Un tout petit article passe et la démocratie peut s’en trouver chamboulée. La commission permanente du Congrès s’est réunie, le mercredi 5 septembre, afin d’étudier plusieurs projets de texte et notamment un avenant au contrat de développement État- Nouvelle-Calédonie concernant le projet de centrale électrique au gaz qui viendra remplacer celle désormais hors d’âge de Doniambo. Pour rappel, la centrale actuelle est la propriété de la SLN qui revend son électricité à la collectivité. La trésorerie ayant été presqu’intégralement versée aux actionnaires et devant faire face à un contexte difficile, la SLN n’était pas en mesure de remplacer sa centrale électrique devenue obsolète. Pour permettre la survie de la société, les élus ont pris la décision de reprendre à leur compte le projet et de construire la centrale.

Pour porter ce projet, une société a été créée, Nouvelle-Calédonie Énergie (NCE), dont la présidence du conseil d’administration est assurée par le député Philippe Gomès. Également partie prenante, l’État devait verser à cette société une subvention en vue de financer les études et prestations pour la réalisation de la centrale thermique. Les contrats de développement prévoient une participation de l’État à hauteur de 193,8 millions de francs. Un premier arrêté pris par le gouvernement le 23 janvier 2018 devait permettre d’attribuer cette subvention et de lancer ce grand chantier, indispensable pour la survie de la SLN et bienvenu pour les entreprises calédoniennes. Un autre arrêté du 19 mars venait pourtant annuler le précédent.

Une course de haies juridique

Une marche arrière qui illustre les problèmes juridiques de fond autour de cette affaire. Le Chien bleu avait d’ailleurs publié récemment un article soulignant l’impossibilité pour un député d’être président d’une société à caractère public. Sur ce point, le Code électoral est plutôt clair. À l’époque, le signalement de cette question par un conseiller technique au député lui avait valu sa tête. Furieux, Philippe Gomès l’avait fait remercier, exprimant sa volonté farouche de se maintenir à la tête de cette société.
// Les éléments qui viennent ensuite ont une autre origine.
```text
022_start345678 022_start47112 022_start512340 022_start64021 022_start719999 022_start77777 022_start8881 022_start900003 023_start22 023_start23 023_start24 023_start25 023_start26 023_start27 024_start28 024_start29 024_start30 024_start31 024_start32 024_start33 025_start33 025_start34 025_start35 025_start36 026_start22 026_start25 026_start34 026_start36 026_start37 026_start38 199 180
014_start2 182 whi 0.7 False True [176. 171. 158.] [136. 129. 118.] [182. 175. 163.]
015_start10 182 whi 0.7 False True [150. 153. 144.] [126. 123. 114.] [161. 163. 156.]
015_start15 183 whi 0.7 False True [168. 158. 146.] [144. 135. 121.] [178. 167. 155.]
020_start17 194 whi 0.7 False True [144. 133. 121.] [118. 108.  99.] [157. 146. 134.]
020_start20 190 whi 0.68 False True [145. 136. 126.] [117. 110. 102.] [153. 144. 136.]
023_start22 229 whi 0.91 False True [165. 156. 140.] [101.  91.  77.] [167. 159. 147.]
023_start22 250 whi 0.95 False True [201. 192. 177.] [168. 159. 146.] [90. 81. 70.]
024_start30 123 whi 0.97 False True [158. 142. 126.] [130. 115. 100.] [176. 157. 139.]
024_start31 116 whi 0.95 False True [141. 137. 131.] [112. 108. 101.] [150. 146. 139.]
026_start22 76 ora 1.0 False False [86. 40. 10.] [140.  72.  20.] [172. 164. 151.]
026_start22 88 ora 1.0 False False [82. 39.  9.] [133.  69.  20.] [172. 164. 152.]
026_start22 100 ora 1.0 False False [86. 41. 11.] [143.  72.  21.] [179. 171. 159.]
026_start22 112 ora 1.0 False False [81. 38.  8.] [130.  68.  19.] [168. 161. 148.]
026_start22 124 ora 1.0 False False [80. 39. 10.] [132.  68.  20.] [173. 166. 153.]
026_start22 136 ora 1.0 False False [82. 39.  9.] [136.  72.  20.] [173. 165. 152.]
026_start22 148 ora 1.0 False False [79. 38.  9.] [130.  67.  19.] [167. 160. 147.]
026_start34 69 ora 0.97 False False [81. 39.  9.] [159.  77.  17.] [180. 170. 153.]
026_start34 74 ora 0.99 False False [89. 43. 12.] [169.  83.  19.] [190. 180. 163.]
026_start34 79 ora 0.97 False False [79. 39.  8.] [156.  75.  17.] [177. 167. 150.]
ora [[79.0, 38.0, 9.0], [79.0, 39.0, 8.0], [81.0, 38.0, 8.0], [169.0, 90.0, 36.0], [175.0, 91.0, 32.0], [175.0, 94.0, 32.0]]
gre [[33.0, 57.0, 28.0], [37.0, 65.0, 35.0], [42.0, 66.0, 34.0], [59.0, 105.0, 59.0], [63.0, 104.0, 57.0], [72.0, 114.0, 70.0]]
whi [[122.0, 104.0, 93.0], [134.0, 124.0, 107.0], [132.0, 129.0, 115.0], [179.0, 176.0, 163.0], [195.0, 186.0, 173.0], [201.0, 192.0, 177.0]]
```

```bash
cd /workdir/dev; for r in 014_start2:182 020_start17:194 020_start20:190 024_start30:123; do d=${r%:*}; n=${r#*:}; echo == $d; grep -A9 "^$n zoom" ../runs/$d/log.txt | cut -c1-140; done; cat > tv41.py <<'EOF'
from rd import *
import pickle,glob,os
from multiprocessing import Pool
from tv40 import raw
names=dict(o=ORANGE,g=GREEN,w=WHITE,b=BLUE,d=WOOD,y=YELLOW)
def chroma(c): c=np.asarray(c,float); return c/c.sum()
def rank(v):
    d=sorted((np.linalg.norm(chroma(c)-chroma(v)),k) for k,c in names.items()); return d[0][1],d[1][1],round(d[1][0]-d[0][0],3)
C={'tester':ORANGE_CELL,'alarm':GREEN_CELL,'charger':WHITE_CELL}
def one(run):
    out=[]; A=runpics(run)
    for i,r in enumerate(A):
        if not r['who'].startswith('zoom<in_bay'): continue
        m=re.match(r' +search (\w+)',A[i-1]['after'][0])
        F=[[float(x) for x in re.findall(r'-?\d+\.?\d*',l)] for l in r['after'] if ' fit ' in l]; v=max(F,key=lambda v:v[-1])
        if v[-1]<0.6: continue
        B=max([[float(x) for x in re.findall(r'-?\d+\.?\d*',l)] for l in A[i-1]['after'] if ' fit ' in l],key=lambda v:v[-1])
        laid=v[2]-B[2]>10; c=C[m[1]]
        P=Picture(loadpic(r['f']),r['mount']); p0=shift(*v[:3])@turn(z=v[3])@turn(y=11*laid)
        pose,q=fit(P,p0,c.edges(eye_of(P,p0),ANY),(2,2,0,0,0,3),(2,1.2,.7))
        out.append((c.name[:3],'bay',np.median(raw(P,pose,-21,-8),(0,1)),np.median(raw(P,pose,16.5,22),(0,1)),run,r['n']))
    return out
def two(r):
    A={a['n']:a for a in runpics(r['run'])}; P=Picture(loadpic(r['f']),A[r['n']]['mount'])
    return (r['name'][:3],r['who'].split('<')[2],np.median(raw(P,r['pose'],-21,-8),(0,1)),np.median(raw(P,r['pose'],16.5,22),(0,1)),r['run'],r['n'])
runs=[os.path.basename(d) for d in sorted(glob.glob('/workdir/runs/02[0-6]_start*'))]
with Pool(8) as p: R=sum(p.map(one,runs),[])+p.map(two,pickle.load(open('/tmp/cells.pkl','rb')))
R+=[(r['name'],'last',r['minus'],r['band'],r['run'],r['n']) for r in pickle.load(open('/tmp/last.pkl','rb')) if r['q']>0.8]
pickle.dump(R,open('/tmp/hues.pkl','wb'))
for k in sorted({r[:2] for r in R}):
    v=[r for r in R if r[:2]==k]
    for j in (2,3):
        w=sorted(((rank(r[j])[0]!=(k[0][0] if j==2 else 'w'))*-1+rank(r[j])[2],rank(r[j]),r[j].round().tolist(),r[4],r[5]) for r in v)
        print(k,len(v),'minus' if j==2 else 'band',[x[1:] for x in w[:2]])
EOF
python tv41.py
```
Au mois de juin, une délibération venait modifier la participation de l’Agence calédonienne de l’énergie (ACE) à la société Nouvelle-Calédonie Énergie, de 51 % à 50 %. L’idée étant de permettre à l’État de verser la subvention à l’Agence calédonienne de l’énergie et non plus NCE. Problème, le 2 juillet, le gouvernement recevait un courrier du haut- commissariat lui indiquant l’impossibilité de verser la subvention, du fait que sur les contrats de développement initialement rédigés, c’est bien NCE qui en était bénéficiaire et non pas l’ACE.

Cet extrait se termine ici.